Я смотрю на витрины, витрины смотрят на меня. В стеклах отражаются мужские фигуры у меня за спиной, за мной наблюдают.
Меня все же узнают иногда на улице по нескольким эпизодическим ролям в кино и одной-двум телепередачам. Главным образом мужчины. Я смотрю на туфли сквозь стекло, залепленное мутными мужскими отражениями, и думаю о частной актерской школе вдовы Палади Михайнэ, хотя у меня нет сейчас на то никаких причин. Господи, да как же нет, ведь через витрину я вижу магазин, где сейчас одна очень похожая на тетю Палади дама примеряет туфли. Конечно же, это не тетя Палади, она уже умерла. Хотя можно вообразить, что в такие вот погожие весенние дни она наведывается сюда, на улицу Ваци, и вместо вечности наслаждается примеркой красивых итальянских туфель.
Тетя Палади была очень плохой актрисой, но безукоризненной вдовой. Она с большим усердием сохраняла память о своем муже, вследствие чего, принимая во внимание его выдающиеся заслуги в области театрального искусства, ей удалось добиться от государства разрешения на открытие частной актерской школы.
Полтора года ходила я в ее школу, после того как Лаци мою новую попытку поступления в институт счел несовместимой со своей преподавательской деятельностью. Я и не возражала, главное — что я могу учиться, практиковаться, стать актрисой.
— Лев! — кричит тетя Палади в начале урока.
Мы все принимаемся грозно рычать, долго растягивая звук «о».
На уроках речевой техники у тети Палади, подражая голосам животных, мы овладели правильным произношением гласных звуков.
— Тюлень!
Это была команда к лаеобразному повторению короткого звука «у».
— Коза!
И мы, посредством блеяния, приступали к упражнению над звуком «э».
Я захожу в обувной магазин. Вблизи дама, покупающая туфли, уже не похожа на тетю Палади. Тетя Палади была очень красивая. Особенно на нас действовал теплый цвет карих глаз. Мы уважали ее, даже когда она заставляла нас блеять.
Собственно актерской игре нас обучали доктор «Огонь» и доктор «Вода». Мы дали им эти прозвища потому, что обучали они по совершенно противоположным друг другу методикам.
— Только никакого вживания.

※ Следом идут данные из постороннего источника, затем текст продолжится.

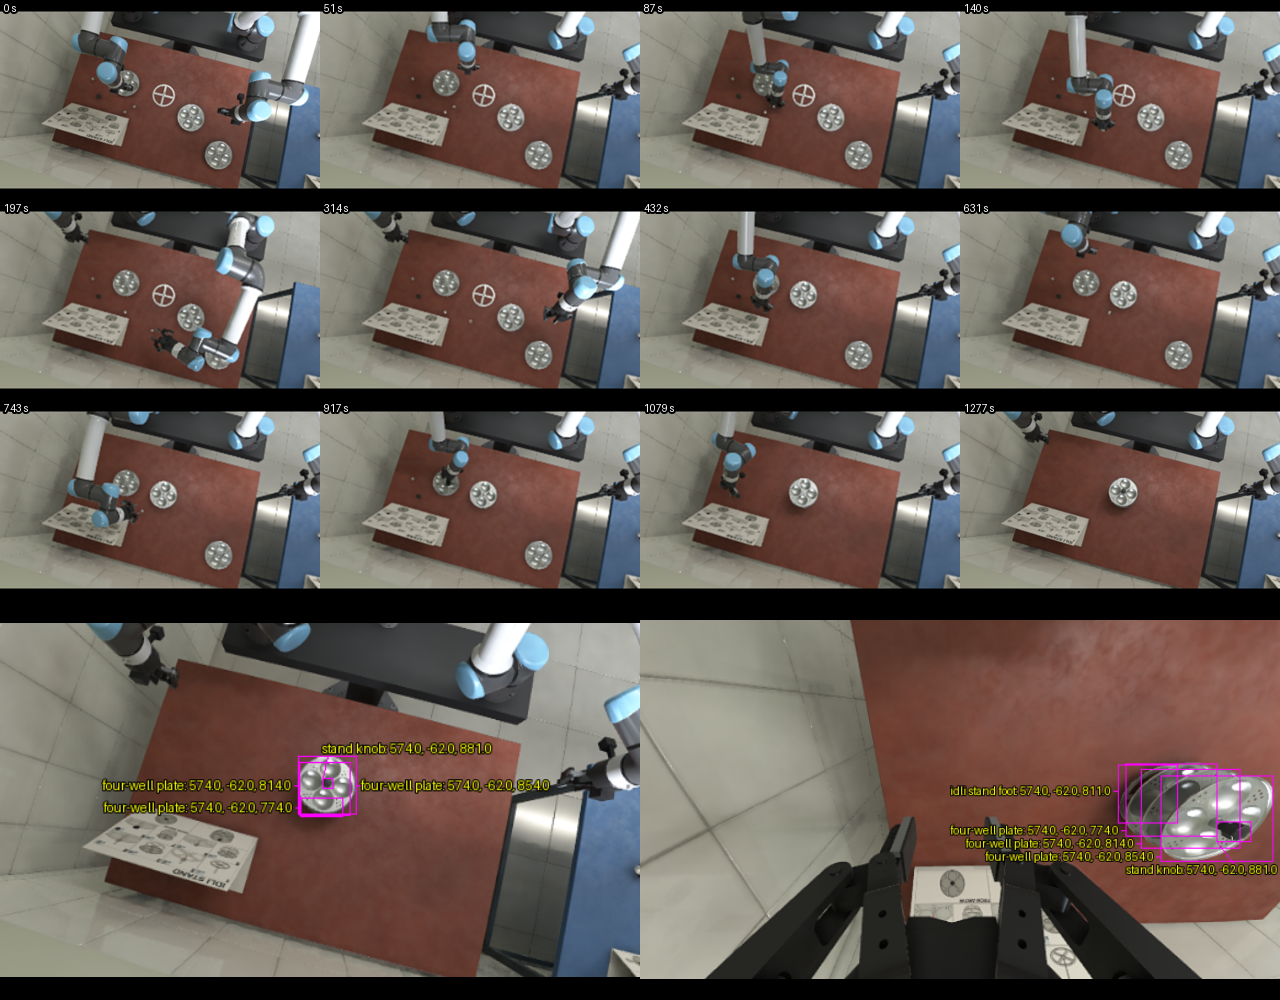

Чувства надо экономить. Дисциплина, точность — вот секрет актерского мастерства, — выговаривал доктор Вода студенту, который попытался сыграть этюд с полной отдачей.
— Что это за инженерная точность, сынок? У вас нет сердца, что вы мне здесь мозгами играете? — обрушивался на нас доктор Огонь, когда на крохотном помосте, изображающем сцену, мы начинали с ним работать после урока его антипода.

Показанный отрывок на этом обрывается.